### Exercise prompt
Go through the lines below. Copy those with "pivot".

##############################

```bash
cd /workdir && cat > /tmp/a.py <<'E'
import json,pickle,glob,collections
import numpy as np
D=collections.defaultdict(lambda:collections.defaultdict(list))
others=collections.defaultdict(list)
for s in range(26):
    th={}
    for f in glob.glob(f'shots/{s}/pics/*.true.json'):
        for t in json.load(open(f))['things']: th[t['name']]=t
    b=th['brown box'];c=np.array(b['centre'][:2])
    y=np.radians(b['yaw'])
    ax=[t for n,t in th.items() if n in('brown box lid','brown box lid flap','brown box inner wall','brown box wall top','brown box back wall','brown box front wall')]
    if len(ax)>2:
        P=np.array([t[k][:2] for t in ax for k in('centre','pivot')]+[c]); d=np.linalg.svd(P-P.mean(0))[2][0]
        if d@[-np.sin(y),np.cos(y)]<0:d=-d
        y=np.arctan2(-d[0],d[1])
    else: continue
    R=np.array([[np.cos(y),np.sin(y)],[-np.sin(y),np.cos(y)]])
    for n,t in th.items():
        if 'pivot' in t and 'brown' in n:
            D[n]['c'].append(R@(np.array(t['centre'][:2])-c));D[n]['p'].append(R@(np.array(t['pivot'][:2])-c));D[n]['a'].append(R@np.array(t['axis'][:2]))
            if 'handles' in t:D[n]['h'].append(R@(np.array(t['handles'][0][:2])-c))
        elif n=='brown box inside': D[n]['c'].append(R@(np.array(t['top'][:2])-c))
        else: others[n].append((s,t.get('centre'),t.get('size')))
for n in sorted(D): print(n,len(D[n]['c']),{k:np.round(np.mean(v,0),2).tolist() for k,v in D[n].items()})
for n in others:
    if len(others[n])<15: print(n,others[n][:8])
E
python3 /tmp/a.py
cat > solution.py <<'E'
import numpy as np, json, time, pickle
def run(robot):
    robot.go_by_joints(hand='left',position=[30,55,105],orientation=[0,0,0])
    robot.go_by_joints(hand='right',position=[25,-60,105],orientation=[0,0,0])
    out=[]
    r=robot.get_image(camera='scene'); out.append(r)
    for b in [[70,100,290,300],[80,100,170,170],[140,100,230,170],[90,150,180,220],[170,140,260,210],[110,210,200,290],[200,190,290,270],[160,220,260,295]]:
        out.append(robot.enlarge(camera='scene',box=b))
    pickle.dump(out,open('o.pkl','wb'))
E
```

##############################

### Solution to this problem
        P=np.array([t[k][:2] for t in ax for k in('centre','pivot')]+[c]); d=np.linalg.svd(P-P.mean(0))[2][0]
        if 'pivot' in t and 'brown' in n:
            D[n]['c'].append(R@(np.array(t['centre'][:2])-c));D[n]['p'].append(R@(np.array(t['pivot'][:2])-c));D[n]['a'].append(R@np.array(t['axis'][:2]))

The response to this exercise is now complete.